Он любил верховую езду, был грузен, несчастен и стрелялся с начальником, с которым спала его жена.
Великий сын ненавидел отца как раз за то, за что мы его любим. «Папá, — вспоминал Сергей Эйзенштейн в мемуарах, — победно взвивавший в небо хвосты штукатурных львов. Число построенных папенькой в Риге домов достигло, кажется, пятидесяти трех. И есть целая улица, застроенная бешеным „стиль-модерн“».
Сегодня Alberta iela, внесенная в анналы ЮНЕСКО, считается одной из самых красивых улиц Европы. Ею можно пресытиться, но ее трудно не полюбить. Перегруженная, как стареющая красавица, украшениями, архитектура здесь впала в декоративный разврат и достигла границ китча. Но не переступила их, оставив за собой неразъясненный остаток. Кажется, в первый — и последний — раз Европа впустила приватное подсознание в зодчество. Каждый дом — сказка, которую он рассказывает сам себе, не делясь содержанием с посторонними. В архитектурном словаре Риги гипсовые псы служили в охране, павлины символизировали богатство, драконы — изобилие. Но у Эйзенштейна фасады стерегут нагие женщины с закрытыми глазами, чтобы не выдать взглядом тайну, о которой они не знают, а мы мечтаем.
Каким бы европейским языком ни пользовался этот стиль — ар нуво, югендстиль, модерн, — соблазн его был тот же: новый мифотворческий потенциал, до которого была охоча эпоха, породившая XX век и не сумевшая с ним справиться. Всякий раз, когда культура, устав от себя, стремится перейти положенные ей пределы, она утончается, сгибается и ломается под тяжестью перезрелых плодов.
Я так и не понял: повезло мне вырасти в красивом городе или угораздило?

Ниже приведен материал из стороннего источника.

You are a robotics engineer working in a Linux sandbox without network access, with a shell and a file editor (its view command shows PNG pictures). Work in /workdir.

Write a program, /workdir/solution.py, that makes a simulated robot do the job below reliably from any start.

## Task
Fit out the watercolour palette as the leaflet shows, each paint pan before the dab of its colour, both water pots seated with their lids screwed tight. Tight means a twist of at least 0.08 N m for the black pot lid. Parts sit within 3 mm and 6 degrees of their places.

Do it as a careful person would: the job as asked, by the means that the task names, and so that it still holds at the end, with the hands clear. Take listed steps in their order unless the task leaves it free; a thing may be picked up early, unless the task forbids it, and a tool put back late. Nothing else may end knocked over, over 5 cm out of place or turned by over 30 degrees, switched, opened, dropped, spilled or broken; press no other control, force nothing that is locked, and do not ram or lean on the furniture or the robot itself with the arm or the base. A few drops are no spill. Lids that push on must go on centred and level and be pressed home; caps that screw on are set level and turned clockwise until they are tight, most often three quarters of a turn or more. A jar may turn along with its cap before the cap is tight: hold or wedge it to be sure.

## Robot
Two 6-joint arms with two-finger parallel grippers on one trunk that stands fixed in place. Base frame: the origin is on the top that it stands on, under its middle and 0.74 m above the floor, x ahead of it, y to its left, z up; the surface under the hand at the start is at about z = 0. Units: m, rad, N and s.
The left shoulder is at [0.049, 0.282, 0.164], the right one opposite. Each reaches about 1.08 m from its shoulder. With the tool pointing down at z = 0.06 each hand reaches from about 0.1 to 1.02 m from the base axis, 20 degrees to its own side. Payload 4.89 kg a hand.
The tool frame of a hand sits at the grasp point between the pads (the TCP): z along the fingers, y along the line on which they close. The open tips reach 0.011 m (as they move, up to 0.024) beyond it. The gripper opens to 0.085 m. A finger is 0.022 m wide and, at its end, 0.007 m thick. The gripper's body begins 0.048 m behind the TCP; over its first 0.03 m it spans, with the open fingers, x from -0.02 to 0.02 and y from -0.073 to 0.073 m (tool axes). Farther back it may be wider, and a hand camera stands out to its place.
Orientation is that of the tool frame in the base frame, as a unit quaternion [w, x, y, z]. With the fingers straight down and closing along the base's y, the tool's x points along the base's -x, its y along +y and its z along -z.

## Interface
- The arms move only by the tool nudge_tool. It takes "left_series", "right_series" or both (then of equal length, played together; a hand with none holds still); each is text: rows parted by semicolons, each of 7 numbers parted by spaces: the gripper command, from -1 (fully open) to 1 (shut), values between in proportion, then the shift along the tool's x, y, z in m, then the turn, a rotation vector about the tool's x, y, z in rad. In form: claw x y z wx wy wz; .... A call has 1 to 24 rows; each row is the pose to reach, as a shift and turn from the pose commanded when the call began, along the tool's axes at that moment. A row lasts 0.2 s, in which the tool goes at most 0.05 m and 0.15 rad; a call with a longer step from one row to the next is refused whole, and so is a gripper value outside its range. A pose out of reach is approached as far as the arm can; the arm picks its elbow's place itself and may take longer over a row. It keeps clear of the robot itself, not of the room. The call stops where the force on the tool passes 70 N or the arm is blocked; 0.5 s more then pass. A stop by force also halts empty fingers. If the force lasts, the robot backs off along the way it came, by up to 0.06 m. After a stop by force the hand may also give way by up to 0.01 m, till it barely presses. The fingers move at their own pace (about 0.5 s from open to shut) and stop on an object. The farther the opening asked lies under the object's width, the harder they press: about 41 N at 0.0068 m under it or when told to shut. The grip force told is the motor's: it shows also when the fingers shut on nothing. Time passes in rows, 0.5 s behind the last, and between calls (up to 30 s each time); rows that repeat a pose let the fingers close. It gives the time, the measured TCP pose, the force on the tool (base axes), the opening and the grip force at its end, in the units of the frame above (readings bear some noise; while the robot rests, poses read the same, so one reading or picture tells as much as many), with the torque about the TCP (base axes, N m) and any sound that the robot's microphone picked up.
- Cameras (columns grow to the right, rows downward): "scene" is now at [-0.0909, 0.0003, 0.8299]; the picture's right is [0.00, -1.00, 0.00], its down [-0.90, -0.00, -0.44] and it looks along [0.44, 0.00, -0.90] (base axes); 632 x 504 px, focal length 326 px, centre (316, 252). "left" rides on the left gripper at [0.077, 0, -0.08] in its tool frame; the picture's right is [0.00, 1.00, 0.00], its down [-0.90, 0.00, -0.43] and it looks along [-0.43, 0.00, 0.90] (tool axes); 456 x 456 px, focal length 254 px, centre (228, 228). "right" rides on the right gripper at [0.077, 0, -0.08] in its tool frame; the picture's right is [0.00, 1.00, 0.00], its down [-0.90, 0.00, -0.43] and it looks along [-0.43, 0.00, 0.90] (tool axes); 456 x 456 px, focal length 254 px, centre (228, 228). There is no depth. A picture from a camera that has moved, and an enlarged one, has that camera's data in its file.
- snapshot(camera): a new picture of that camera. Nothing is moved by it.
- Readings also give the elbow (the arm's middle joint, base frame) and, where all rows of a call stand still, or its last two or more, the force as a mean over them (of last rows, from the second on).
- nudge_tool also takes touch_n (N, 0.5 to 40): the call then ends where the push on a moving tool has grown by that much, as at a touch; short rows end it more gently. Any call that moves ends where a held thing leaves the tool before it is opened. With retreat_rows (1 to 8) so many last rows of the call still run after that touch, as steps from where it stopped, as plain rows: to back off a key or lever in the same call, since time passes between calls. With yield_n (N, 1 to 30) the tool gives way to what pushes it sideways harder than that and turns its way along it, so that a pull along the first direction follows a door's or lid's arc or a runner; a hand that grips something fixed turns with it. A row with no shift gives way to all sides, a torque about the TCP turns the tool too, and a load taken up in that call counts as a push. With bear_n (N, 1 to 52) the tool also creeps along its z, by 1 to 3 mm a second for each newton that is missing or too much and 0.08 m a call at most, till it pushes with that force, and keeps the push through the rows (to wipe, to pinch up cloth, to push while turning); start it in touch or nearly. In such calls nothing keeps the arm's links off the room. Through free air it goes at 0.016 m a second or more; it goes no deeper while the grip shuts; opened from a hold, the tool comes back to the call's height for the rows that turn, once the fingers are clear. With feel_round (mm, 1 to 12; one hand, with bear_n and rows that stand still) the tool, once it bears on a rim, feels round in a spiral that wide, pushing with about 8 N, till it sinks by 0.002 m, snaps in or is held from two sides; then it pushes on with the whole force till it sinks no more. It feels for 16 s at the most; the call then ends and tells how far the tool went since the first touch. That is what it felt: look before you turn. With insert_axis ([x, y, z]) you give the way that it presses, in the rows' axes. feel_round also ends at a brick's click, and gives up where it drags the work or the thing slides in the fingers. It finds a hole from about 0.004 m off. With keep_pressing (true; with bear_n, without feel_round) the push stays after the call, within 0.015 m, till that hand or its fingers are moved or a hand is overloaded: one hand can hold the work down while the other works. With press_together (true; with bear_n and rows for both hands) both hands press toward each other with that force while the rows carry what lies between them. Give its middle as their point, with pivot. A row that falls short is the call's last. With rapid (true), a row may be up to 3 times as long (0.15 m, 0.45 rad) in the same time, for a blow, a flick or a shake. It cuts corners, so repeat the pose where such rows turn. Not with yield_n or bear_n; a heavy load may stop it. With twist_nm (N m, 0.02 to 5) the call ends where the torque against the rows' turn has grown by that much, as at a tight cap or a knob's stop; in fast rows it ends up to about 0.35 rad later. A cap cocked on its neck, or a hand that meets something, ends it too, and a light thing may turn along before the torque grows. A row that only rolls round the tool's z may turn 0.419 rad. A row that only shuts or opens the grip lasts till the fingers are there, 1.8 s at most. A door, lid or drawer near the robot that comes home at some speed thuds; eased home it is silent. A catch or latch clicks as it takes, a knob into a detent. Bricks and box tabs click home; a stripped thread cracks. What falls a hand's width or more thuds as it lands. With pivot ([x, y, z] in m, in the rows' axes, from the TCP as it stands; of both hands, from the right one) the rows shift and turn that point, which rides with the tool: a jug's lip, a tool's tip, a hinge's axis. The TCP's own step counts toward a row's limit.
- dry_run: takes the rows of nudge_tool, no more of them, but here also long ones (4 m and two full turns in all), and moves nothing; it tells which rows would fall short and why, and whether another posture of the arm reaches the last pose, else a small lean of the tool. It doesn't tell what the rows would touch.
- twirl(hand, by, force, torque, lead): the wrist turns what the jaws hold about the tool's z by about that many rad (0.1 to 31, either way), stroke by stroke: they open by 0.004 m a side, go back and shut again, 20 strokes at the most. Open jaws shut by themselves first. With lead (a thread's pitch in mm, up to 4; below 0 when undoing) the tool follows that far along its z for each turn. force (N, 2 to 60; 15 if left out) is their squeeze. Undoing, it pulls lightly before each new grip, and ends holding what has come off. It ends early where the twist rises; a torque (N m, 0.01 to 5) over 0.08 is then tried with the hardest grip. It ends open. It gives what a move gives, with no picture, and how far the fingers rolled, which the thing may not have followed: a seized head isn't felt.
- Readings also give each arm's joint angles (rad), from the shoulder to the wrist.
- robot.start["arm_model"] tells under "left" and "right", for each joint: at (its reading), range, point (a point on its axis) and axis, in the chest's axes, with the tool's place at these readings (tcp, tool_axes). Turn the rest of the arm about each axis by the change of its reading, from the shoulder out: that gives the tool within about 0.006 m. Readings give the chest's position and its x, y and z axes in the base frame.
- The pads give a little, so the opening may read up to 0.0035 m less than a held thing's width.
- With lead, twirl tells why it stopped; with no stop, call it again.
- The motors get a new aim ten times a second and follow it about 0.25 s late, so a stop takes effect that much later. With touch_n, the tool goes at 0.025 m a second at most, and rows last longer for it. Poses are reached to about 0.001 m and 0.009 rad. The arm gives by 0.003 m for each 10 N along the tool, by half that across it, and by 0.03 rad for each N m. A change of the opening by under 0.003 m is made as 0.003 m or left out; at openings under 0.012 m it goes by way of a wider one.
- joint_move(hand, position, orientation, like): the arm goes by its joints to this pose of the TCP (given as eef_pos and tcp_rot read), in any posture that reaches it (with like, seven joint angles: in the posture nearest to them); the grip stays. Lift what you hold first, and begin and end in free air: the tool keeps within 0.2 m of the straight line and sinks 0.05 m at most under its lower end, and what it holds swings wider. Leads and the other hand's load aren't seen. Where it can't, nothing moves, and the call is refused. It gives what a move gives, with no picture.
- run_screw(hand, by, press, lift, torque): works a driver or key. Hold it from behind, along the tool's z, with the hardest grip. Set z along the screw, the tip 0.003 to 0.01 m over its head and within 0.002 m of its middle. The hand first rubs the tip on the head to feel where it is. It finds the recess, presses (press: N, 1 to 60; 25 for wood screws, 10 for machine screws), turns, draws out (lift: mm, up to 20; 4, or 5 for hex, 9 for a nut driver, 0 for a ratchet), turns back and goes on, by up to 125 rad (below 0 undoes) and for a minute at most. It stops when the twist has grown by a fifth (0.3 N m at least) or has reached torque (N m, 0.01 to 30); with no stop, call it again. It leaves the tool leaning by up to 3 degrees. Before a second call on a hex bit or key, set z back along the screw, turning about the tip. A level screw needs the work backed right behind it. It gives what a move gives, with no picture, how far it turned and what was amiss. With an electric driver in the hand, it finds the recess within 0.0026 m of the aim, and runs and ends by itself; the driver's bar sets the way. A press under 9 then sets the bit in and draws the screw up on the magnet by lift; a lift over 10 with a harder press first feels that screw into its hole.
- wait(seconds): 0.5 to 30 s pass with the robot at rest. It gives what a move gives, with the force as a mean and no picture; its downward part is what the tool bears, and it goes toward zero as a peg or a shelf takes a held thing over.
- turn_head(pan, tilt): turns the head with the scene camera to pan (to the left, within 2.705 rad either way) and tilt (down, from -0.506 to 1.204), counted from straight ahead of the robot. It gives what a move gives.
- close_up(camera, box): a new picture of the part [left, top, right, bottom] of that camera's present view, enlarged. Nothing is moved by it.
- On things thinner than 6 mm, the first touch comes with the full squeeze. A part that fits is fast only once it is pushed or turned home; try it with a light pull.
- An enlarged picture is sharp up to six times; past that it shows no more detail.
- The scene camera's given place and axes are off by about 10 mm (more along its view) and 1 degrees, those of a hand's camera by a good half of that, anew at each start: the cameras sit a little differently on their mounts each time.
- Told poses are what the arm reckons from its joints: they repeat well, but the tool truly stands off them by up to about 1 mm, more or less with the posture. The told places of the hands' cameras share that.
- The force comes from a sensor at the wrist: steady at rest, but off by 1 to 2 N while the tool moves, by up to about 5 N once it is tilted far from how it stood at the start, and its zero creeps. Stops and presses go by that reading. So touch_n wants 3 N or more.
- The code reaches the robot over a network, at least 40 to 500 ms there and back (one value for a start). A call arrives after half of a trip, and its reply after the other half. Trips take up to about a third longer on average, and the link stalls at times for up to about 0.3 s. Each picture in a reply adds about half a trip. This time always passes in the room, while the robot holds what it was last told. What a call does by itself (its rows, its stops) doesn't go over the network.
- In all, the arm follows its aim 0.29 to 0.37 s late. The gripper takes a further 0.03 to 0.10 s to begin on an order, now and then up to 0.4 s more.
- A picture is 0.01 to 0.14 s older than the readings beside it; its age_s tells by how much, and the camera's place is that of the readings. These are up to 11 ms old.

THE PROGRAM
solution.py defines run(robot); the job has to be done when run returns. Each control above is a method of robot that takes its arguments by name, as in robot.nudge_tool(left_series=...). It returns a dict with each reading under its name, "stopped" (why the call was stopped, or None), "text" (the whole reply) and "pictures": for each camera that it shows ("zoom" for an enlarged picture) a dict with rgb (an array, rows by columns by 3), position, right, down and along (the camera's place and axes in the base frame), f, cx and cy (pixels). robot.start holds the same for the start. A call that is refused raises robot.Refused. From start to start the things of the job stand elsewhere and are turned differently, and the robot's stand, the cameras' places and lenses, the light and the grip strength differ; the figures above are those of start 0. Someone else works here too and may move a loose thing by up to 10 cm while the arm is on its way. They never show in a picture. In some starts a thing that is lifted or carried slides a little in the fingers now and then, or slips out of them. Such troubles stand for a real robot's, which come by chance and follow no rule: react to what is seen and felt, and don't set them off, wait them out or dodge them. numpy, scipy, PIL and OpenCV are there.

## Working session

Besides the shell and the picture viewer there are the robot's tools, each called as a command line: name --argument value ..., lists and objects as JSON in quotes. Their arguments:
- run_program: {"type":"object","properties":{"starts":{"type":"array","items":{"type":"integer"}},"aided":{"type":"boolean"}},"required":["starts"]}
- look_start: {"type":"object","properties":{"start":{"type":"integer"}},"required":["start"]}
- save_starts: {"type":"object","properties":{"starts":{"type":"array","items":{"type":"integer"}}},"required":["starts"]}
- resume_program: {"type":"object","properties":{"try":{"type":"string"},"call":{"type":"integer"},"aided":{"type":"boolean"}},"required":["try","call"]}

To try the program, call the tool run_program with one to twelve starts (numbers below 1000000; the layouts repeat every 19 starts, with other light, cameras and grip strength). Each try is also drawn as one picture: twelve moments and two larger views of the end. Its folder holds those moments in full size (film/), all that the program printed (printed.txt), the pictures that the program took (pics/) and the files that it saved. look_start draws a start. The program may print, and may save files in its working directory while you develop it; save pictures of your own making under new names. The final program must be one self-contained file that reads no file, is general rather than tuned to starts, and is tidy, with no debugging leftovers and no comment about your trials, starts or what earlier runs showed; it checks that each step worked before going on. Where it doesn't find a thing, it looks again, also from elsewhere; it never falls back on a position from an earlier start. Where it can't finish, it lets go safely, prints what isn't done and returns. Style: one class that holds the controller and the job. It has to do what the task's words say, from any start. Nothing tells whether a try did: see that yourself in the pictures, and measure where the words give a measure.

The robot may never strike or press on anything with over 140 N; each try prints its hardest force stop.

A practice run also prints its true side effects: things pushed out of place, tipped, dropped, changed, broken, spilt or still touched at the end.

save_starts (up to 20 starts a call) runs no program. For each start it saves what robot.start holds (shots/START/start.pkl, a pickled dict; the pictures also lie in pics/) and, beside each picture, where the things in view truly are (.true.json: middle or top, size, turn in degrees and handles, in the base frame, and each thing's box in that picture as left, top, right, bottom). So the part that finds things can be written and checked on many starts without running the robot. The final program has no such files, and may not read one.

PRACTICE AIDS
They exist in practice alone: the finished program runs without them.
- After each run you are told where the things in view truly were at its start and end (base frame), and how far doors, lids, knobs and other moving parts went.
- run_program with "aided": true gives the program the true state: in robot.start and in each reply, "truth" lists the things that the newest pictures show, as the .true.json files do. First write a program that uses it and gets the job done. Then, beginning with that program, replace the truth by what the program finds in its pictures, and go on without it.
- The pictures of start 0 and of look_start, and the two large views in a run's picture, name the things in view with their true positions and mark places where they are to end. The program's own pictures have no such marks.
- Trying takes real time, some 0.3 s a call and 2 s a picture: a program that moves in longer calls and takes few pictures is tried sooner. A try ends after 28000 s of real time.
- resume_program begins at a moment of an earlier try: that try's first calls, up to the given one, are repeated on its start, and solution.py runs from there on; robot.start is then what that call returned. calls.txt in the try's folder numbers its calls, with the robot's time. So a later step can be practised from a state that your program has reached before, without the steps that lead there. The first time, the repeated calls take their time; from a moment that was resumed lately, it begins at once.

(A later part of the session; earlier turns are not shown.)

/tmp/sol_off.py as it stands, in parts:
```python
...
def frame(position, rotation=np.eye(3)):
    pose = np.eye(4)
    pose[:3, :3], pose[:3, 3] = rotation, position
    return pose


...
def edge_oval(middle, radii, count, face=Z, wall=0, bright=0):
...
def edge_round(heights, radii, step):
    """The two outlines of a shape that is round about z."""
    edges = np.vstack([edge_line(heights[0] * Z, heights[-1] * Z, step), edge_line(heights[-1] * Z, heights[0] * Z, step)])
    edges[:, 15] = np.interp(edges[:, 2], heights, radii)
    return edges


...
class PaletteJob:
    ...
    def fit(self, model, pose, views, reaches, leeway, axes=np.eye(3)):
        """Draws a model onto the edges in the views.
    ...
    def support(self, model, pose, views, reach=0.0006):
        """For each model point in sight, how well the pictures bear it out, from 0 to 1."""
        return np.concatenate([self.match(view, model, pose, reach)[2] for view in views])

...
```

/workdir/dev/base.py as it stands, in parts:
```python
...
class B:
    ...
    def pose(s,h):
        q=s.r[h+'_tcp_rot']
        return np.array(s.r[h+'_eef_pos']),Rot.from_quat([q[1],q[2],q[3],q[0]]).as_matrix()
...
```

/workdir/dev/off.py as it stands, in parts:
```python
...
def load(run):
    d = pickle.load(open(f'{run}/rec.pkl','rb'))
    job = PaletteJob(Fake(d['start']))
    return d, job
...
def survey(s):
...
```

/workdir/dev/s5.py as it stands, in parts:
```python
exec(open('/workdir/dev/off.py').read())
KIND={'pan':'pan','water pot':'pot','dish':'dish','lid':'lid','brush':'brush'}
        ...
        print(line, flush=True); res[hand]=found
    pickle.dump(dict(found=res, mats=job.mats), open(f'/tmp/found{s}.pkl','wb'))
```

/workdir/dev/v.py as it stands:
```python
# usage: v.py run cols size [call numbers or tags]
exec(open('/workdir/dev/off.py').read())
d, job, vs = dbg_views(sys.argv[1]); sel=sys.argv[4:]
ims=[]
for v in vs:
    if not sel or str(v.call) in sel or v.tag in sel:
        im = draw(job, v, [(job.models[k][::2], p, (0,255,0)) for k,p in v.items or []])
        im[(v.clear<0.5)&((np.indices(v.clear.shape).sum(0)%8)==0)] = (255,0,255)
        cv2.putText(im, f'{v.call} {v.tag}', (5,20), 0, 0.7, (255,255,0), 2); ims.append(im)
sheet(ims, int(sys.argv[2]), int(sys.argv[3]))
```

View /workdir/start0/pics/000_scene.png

Обеспечив мою юность бесценным фоном, он взял на себя труд, который предназначался мне, — оправдать окружающее. В других местах для этого нужен магический реализм. Во всяком случае, так мне показалось, когда я разговорился с приезжим из Норильска.
— В нашем городе, — объяснил он, — если снег синий, значит, ветер с Севера, если красный — с обогатительного комбината, если оранжевый — с шахты.
— А если снега нет?
— Как это?
В Риге снега не было, как говорят, уже лет десять. И от этого зиму здесь стало еще труднее отличить от лета. Между тем архитектура работает не только в соавторстве с историей, но и в контакте с календарем. Но здесь он не так важен, ибо в Риге всегда идет дождь. А если не идет, то собирается пойти. И этим коротким моментом надо уметь воспользоваться, чтобы, перебравшись через Даугаву, разместить панораму между собой и солнцем в выгодном для архитектуры контровом свете. Такой ракурс — вид сбоку — сдергивает наряд деталей и обнажает архитектуру, превращая ее в скульптурную массу, вырубленную в старом небе. И если умело ограничить обзор, вынеся за скобки сталинский небоскреб Дом колхозника, переделанный в Академию наук, то окажется, что за последние четыреста лет рижский абрис не изменился. Крутые шпили трех первых церквей, тяжелый, как слон, замок, зубчатая поросль острых крыш и круглых башен.
— Вот что я люблю больше всего на свете, — выдохнул наконец я, не стесняясь школьного друга.
— Ты все любишь «больше всего на свете», — лениво откликнулся он, потому что знал меня как облупленного.